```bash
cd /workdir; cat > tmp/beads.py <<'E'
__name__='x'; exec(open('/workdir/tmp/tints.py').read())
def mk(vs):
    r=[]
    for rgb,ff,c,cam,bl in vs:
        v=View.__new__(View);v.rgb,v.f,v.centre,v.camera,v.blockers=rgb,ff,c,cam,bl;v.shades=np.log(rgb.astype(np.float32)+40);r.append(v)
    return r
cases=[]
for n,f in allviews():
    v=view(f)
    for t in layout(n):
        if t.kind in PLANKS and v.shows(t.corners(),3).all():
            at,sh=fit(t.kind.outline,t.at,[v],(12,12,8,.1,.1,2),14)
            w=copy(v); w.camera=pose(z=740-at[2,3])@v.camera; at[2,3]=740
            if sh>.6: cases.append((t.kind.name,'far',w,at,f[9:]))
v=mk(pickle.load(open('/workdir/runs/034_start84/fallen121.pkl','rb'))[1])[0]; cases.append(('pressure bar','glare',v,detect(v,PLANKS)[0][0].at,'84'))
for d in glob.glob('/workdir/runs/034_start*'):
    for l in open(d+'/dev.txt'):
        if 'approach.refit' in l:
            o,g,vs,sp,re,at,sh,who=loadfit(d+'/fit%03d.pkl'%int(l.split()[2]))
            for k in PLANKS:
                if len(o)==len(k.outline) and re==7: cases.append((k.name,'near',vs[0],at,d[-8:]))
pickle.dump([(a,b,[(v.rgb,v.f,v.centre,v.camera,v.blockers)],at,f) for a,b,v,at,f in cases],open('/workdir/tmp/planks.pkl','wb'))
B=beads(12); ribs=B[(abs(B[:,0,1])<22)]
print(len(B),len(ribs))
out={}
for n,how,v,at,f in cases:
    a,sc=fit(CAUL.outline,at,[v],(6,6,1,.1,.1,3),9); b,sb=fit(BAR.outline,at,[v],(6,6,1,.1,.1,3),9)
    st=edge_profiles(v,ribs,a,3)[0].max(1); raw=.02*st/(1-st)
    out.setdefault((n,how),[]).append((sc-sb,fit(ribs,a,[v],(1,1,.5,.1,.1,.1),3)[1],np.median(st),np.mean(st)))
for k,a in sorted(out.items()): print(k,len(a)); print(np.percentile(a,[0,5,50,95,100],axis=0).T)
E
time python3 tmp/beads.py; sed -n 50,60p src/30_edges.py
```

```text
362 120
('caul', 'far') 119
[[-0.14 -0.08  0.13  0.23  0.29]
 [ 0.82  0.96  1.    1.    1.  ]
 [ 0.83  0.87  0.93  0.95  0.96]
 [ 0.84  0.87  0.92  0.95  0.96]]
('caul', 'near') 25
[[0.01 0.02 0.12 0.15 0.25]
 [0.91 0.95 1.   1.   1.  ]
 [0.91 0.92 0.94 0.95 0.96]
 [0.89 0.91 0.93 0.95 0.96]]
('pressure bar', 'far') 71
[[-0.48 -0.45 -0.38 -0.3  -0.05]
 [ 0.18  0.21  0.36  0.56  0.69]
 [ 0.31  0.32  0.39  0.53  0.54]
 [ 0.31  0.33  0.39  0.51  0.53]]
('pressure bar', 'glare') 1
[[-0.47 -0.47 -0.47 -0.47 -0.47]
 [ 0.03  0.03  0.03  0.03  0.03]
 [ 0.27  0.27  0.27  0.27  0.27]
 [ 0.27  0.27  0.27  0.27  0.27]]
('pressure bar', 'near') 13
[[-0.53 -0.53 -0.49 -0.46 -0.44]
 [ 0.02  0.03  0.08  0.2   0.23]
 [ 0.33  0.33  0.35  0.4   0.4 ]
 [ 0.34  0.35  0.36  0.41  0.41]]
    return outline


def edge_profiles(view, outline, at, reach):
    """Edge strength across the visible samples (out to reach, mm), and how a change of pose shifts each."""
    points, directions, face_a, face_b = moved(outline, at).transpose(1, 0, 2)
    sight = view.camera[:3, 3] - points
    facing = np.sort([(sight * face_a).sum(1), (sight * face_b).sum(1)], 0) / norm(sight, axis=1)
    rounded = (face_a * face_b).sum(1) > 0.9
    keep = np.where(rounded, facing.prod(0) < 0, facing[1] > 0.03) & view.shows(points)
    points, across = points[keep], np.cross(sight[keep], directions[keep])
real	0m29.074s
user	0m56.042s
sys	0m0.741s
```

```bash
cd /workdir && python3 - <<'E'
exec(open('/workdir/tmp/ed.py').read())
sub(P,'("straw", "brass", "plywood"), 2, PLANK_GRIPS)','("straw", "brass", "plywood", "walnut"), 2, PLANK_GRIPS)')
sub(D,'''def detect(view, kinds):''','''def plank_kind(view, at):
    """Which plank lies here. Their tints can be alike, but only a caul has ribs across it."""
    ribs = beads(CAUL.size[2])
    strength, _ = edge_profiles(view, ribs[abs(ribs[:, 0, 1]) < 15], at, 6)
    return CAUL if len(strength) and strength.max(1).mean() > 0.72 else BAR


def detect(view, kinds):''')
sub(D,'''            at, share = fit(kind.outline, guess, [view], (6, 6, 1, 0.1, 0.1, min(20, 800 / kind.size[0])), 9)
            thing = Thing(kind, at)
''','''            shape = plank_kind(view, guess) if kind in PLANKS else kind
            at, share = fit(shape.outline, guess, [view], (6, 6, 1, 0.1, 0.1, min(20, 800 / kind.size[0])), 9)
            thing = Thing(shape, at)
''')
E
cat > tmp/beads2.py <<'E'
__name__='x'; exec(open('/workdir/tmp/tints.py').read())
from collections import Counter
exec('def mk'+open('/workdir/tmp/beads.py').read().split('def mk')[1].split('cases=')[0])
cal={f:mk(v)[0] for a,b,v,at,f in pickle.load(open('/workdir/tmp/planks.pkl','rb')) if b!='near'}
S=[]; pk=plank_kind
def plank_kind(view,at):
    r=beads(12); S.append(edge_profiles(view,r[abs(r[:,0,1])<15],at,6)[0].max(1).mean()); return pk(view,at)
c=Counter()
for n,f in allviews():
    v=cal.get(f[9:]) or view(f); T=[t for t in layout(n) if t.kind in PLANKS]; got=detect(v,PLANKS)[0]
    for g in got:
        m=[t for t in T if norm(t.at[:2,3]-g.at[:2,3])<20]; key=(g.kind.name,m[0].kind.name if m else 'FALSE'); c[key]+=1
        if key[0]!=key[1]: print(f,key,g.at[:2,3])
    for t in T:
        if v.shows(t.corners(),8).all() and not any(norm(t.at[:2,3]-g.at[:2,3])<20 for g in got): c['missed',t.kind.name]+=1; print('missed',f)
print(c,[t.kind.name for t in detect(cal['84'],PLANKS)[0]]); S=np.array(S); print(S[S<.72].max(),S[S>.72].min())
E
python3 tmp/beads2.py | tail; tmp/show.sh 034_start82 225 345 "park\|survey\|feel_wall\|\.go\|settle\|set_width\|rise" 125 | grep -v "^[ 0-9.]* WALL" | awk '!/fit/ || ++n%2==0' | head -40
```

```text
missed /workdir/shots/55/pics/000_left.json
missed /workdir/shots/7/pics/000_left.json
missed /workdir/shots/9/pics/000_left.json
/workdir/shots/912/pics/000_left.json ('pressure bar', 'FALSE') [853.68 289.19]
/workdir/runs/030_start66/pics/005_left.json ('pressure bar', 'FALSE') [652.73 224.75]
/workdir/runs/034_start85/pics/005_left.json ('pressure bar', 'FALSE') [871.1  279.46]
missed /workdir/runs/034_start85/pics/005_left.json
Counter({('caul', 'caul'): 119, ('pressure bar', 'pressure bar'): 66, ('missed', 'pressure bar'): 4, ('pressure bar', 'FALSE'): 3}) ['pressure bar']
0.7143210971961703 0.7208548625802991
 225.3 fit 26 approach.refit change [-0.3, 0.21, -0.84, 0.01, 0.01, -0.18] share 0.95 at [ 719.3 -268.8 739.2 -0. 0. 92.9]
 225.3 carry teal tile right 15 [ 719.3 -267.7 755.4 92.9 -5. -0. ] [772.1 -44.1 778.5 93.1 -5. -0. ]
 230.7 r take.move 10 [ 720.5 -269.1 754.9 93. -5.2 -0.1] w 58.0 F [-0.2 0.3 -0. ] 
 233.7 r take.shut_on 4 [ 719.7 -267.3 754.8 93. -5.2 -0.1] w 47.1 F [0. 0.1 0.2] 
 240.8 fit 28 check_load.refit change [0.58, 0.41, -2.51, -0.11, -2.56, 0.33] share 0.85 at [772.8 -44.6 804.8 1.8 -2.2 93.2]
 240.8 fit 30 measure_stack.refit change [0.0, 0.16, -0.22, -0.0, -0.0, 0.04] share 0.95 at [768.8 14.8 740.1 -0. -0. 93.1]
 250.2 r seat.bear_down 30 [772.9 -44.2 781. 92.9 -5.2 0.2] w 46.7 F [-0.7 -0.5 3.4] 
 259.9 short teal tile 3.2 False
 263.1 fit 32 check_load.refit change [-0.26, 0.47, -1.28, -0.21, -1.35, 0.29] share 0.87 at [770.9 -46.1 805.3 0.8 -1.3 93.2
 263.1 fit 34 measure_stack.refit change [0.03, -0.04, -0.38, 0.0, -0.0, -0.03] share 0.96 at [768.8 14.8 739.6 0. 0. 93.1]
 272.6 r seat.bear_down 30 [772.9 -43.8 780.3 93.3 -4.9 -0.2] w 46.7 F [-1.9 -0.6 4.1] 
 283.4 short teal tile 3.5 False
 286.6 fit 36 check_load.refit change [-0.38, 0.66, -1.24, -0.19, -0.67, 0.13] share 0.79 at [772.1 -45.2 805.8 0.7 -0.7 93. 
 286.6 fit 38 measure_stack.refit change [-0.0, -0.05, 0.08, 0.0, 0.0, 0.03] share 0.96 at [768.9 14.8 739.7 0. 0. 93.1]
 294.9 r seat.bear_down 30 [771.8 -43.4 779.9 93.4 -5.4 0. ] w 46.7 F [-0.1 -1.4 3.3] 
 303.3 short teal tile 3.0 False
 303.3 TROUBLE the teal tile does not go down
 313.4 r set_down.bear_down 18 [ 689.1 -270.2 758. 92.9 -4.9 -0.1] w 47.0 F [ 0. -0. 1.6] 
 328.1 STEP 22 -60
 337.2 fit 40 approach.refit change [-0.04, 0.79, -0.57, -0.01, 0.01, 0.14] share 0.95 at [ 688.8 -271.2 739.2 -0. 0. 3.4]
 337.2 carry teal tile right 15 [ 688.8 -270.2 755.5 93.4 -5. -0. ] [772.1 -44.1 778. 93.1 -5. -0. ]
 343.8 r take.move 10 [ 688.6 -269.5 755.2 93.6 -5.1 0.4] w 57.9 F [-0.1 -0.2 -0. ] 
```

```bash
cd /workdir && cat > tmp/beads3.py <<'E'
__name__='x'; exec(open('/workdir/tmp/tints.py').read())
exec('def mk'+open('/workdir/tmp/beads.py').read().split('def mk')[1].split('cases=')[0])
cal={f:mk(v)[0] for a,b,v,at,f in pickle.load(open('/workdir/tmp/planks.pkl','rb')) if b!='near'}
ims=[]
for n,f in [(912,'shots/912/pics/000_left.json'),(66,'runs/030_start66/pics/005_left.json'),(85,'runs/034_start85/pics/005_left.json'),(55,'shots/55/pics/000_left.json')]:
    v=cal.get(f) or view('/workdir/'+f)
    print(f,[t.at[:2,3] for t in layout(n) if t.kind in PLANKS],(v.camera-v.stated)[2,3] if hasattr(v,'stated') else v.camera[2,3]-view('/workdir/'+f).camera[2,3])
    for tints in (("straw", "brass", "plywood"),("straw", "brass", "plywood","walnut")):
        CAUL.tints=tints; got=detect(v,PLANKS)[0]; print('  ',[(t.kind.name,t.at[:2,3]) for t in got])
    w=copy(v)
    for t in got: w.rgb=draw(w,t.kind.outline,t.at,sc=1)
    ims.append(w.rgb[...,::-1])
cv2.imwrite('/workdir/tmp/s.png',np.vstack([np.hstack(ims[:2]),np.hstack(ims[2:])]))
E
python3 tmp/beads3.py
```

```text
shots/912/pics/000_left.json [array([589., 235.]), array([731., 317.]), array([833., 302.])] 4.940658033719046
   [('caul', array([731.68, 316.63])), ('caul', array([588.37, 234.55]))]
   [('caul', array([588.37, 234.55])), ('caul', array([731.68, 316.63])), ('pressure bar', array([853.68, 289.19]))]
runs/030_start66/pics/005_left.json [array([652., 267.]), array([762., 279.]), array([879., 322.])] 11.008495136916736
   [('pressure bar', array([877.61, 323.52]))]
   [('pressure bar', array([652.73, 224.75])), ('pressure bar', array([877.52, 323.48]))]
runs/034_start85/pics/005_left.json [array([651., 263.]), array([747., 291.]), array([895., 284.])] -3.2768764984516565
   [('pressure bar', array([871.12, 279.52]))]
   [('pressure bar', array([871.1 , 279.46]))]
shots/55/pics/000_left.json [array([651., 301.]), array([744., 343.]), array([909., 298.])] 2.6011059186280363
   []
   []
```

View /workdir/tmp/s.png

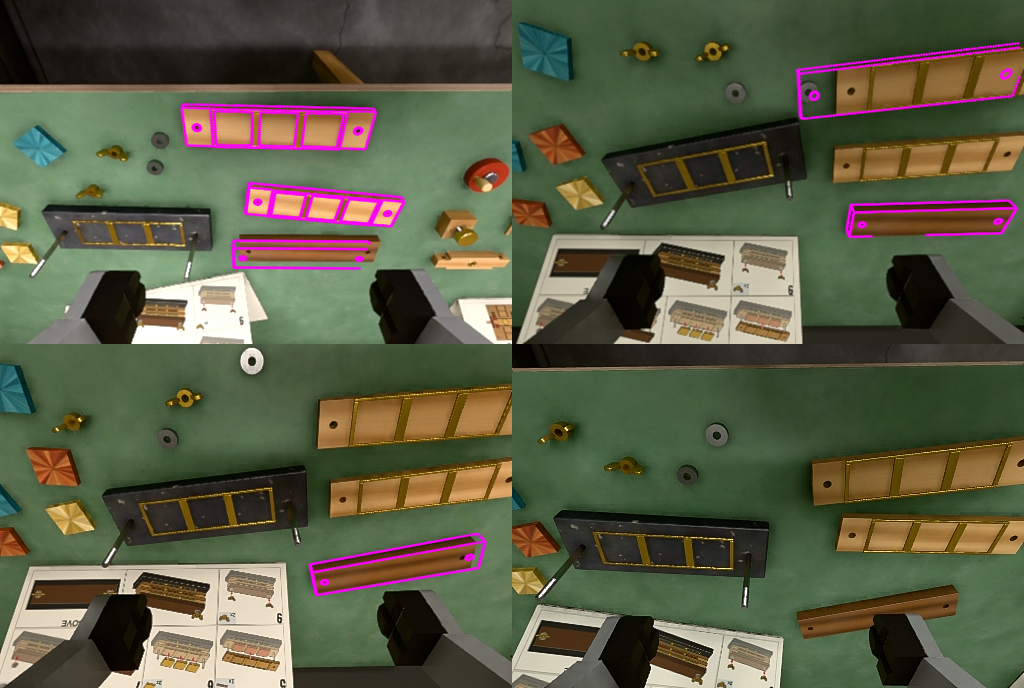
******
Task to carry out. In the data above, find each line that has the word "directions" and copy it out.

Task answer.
    points, directions, face_a, face_b = moved(outline, at).transpose(1, 0, 2)
    points, across = points[keep], np.cross(sight[keep], directions[keep])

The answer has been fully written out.